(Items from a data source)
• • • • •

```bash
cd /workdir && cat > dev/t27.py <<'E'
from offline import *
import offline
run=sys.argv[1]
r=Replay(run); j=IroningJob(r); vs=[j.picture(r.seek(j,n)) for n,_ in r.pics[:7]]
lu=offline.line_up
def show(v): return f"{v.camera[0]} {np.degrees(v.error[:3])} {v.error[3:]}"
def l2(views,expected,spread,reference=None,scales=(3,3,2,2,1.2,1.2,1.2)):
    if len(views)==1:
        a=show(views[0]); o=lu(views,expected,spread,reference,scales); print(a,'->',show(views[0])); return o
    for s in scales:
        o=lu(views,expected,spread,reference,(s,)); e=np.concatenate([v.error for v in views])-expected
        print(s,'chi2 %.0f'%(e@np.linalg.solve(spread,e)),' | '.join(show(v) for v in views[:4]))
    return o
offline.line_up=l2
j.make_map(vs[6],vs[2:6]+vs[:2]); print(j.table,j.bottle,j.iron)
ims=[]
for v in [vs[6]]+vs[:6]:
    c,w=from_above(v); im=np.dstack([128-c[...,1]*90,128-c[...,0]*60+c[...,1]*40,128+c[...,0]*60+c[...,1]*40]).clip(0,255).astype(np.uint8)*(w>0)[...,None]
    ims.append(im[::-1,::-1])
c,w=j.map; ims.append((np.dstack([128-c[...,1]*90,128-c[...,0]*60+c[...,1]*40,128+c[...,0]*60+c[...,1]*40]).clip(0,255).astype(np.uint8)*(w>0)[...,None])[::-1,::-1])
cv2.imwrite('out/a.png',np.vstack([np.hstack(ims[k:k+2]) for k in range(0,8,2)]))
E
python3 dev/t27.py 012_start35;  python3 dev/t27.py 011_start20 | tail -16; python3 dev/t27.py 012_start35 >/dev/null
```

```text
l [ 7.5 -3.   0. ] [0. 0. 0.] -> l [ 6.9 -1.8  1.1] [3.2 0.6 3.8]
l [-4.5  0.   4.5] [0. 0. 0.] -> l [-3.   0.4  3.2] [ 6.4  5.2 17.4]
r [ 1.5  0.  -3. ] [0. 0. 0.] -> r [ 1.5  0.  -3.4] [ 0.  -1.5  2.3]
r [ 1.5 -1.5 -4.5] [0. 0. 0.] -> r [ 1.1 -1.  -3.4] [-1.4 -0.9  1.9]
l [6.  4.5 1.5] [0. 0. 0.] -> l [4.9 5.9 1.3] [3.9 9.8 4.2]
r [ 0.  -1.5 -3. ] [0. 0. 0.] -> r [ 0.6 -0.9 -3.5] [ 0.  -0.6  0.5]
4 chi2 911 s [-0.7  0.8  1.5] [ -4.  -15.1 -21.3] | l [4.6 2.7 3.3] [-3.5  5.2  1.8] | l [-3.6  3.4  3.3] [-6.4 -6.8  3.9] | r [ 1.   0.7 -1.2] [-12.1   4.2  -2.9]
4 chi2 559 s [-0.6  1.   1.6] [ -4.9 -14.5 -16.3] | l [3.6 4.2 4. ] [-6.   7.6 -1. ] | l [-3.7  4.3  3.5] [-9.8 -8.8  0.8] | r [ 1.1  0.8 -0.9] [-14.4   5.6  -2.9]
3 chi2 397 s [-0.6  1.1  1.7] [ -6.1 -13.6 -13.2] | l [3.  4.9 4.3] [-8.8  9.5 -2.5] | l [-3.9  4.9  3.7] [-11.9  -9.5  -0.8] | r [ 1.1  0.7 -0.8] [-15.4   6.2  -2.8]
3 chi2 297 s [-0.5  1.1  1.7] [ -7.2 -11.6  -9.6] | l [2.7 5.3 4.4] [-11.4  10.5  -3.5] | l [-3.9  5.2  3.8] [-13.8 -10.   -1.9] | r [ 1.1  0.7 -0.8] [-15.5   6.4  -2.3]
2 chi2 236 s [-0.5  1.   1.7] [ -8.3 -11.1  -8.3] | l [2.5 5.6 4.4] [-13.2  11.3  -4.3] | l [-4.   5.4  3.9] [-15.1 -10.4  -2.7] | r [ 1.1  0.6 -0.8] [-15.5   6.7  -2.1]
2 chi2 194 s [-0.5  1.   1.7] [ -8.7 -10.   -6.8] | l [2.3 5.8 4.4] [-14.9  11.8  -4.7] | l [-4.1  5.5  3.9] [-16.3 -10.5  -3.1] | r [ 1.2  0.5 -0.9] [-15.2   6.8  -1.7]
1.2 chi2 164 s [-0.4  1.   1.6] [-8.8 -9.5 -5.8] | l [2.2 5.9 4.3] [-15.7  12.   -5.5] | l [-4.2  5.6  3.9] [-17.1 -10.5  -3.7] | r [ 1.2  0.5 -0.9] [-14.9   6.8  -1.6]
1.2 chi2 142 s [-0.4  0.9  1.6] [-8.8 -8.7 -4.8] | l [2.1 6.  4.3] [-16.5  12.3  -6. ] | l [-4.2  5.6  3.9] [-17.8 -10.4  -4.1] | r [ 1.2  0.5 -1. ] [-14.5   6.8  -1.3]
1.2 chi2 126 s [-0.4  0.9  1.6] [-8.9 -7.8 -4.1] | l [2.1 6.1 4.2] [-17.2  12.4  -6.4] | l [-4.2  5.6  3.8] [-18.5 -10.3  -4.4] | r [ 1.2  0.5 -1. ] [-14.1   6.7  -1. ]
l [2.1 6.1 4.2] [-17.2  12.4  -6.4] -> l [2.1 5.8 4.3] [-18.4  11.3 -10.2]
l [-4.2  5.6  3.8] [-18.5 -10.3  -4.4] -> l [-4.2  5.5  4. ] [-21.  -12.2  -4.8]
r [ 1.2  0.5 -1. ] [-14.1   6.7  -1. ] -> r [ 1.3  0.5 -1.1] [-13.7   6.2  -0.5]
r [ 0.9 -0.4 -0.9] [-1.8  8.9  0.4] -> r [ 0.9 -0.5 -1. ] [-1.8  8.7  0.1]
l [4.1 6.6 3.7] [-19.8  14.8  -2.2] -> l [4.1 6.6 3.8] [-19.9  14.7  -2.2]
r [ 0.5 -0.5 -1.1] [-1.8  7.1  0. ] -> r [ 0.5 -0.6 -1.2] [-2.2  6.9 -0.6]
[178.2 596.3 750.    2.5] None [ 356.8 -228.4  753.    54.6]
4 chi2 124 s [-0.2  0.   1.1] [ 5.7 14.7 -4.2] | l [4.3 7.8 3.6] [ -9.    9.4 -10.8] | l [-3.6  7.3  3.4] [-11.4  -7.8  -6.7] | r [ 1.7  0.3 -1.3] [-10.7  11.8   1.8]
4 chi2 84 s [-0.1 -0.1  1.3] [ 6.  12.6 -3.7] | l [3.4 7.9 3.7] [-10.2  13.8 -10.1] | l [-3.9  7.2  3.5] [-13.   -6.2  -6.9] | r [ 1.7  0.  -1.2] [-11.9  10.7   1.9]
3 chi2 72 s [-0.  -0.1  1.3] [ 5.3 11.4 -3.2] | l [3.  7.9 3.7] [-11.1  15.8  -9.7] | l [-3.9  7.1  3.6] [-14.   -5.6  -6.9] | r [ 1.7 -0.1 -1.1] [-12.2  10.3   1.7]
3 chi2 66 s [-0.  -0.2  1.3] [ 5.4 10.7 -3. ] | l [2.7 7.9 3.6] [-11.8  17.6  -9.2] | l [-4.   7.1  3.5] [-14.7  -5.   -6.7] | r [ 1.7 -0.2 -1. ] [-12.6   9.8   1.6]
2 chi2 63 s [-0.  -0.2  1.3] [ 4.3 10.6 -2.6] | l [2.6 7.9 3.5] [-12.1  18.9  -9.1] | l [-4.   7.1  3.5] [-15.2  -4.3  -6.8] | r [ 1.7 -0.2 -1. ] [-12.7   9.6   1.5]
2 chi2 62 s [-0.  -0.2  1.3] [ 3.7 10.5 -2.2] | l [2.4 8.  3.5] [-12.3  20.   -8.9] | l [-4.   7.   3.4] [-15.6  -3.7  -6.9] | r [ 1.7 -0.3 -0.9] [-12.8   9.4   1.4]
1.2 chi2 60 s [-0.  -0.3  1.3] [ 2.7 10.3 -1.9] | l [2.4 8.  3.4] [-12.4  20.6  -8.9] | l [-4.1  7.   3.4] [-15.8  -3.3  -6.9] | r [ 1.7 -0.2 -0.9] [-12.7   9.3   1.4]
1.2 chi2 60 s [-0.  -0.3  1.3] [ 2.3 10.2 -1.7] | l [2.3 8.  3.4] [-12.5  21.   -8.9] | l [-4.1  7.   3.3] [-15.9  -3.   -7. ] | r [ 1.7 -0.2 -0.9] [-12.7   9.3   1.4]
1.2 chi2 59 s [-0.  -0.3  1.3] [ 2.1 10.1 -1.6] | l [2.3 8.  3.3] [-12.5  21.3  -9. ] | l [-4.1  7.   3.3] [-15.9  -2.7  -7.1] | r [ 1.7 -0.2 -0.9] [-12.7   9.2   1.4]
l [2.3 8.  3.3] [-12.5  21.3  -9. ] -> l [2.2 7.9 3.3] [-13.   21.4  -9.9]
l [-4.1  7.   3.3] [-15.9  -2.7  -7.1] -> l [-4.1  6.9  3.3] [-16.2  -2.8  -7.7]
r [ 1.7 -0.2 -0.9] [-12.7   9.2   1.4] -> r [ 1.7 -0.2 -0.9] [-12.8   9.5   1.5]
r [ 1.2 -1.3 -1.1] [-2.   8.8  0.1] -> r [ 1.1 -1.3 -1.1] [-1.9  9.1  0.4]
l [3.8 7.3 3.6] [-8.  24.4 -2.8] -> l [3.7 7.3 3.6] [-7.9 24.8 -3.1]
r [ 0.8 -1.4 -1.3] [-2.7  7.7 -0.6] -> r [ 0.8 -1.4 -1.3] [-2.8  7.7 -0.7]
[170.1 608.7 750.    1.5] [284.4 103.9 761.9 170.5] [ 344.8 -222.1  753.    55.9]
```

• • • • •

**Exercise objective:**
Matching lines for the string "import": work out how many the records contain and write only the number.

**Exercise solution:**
2